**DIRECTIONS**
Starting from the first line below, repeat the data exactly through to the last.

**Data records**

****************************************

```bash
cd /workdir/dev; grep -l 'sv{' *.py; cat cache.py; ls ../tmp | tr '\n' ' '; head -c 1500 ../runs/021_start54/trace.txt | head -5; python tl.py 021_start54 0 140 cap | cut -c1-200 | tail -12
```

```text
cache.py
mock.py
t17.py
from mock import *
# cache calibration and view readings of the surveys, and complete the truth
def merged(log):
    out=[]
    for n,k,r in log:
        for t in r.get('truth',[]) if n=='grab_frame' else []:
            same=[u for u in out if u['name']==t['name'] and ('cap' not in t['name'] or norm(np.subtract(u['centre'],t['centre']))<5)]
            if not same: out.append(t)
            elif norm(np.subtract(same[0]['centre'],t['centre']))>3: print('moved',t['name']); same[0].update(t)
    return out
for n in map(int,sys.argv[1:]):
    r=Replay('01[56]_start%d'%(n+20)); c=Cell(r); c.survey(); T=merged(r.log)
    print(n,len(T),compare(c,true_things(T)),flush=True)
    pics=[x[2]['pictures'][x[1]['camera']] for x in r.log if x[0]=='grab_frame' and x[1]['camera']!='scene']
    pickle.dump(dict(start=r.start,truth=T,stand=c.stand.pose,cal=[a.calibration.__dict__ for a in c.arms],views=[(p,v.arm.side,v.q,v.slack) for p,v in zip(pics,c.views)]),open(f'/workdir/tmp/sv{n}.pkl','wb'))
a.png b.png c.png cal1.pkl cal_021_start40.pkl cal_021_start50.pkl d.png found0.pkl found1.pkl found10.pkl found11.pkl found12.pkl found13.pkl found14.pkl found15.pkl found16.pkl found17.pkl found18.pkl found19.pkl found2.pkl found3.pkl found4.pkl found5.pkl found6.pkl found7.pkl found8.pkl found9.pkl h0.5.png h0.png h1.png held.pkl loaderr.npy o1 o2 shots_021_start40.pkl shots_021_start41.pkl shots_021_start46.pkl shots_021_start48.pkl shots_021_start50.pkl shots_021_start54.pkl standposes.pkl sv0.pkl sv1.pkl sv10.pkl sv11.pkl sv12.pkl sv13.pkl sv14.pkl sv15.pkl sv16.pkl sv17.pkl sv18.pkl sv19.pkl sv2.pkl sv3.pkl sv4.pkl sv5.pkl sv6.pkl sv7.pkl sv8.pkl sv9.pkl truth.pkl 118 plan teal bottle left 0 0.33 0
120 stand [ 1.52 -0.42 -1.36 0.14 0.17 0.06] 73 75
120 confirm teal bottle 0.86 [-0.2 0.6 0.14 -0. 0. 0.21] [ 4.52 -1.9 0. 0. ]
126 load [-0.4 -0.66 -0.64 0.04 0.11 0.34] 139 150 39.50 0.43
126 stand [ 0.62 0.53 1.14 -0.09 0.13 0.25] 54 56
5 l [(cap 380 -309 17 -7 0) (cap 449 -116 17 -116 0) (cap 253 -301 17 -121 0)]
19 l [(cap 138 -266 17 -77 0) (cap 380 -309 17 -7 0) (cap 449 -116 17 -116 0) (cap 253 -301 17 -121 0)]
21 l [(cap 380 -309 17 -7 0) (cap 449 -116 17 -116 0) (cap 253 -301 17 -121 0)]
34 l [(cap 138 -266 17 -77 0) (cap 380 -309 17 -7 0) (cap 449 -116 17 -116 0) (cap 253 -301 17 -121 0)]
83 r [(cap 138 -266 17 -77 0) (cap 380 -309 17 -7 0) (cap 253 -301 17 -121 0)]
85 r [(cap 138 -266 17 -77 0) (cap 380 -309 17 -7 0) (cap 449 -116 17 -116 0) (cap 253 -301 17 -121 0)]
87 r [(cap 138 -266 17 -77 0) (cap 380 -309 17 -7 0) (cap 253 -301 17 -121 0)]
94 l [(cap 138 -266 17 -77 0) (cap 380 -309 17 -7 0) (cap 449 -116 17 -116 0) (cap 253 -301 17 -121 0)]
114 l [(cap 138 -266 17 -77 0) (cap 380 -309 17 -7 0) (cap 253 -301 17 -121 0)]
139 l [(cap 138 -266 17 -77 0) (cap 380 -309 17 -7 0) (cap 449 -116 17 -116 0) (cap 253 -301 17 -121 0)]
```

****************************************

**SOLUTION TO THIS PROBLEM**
```bash
cd /workdir/dev; grep -l 'sv{' *.py; cat cache.py; ls ../tmp | tr '\n' ' '; head -c 1500 ../runs/021_start54/trace.txt | head -5; python tl.py 021_start54 0 140 cap | cut -c1-200 | tail -12
```

```text
cache.py
mock.py
t17.py
from mock import *
# cache calibration and view readings of the surveys, and complete the truth
def merged(log):
    out=[]
    for n,k,r in log:
        for t in r.get('truth',[]) if n=='grab_frame' else []:
            same=[u for u in out if u['name']==t['name'] and ('cap' not in t['name'] or norm(np.subtract(u['centre'],t['centre']))<5)]
            if not same: out.append(t)
            elif norm(np.subtract(same[0]['centre'],t['centre']))>3: print('moved',t['name']); same[0].update(t)
    return out
for n in map(int,sys.argv[1:]):
    r=Replay('01[56]_start%d'%(n+20)); c=Cell(r); c.survey(); T=merged(r.log)
    print(n,len(T),compare(c,true_things(T)),flush=True)
    pics=[x[2]['pictures'][x[1]['camera']] for x in r.log if x[0]=='grab_frame' and x[1]['camera']!='scene']
    pickle.dump(dict(start=r.start,truth=T,stand=c.stand.pose,cal=[a.calibration.__dict__ for a in c.arms],views=[(p,v.arm.side,v.q,v.slack) for p,v in zip(pics,c.views)]),open(f'/workdir/tmp/sv{n}.pkl','wb'))
a.png b.png c.png cal1.pkl cal_021_start40.pkl cal_021_start50.pkl d.png found0.pkl found1.pkl found10.pkl found11.pkl found12.pkl found13.pkl found14.pkl found15.pkl found16.pkl found17.pkl found18.pkl found19.pkl found2.pkl found3.pkl found4.pkl found5.pkl found6.pkl found7.pkl found8.pkl found9.pkl h0.5.png h0.png h1.png held.pkl loaderr.npy o1 o2 shots_021_start40.pkl shots_021_start41.pkl shots_021_start46.pkl shots_021_start48.pkl shots_021_start50.pkl shots_021_start54.pkl standposes.pkl sv0.pkl sv1.pkl sv10.pkl sv11.pkl sv12.pkl sv13.pkl sv14.pkl sv15.pkl sv16.pkl sv17.pkl sv18.pkl sv19.pkl sv2.pkl sv3.pkl sv4.pkl sv5.pkl sv6.pkl sv7.pkl sv8.pkl sv9.pkl truth.pkl 118 plan teal bottle left 0 0.33 0
120 stand [ 1.52 -0.42 -1.36 0.14 0.17 0.06] 73 75
120 confirm teal bottle 0.86 [-0.2 0.6 0.14 -0. 0. 0.21] [ 4.52 -1.9 0. 0. ]
126 load [-0.4 -0.66 -0.64 0.04 0.11 0.34] 139 150 39.50 0.43
126 stand [ 0.62 0.53 1.14 -0.09 0.13 0.25] 54 56
5 l [(cap 380 -309 17 -7 0) (cap 449 -116 17 -116 0) (cap 253 -301 17 -121 0)]
19 l [(cap 138 -266 17 -77 0) (cap 380 -309 17 -7 0) (cap 449 -116 17 -116 0) (cap 253 -301 17 -121 0)]
21 l [(cap 380 -309 17 -7 0) (cap 449 -116 17 -116 0) (cap 253 -301 17 -121 0)]
34 l [(cap 138 -266 17 -77 0) (cap 380 -309 17 -7 0) (cap 449 -116 17 -116 0) (cap 253 -301 17 -121 0)]
83 r [(cap 138 -266 17 -77 0) (cap 380 -309 17 -7 0) (cap 253 -301 17 -121 0)]
85 r [(cap 138 -266 17 -77 0) (cap 380 -309 17 -7 0) (cap 449 -116 17 -116 0) (cap 253 -301 17 -121 0)]
87 r [(cap 138 -266 17 -77 0) (cap 380 -309 17 -7 0) (cap 253 -301 17 -121 0)]
94 l [(cap 138 -266 17 -77 0) (cap 380 -309 17 -7 0) (cap 449 -116 17 -116 0) (cap 253 -301 17 -121 0)]
114 l [(cap 138 -266 17 -77 0) (cap 380 -309 17 -7 0) (cap 253 -301 17 -121 0)]
139 l [(cap 138 -266 17 -77 0) (cap 380 -309 17 -7 0) (cap 449 -116 17 -116 0) (cap 253 -301 17 -121 0)]
```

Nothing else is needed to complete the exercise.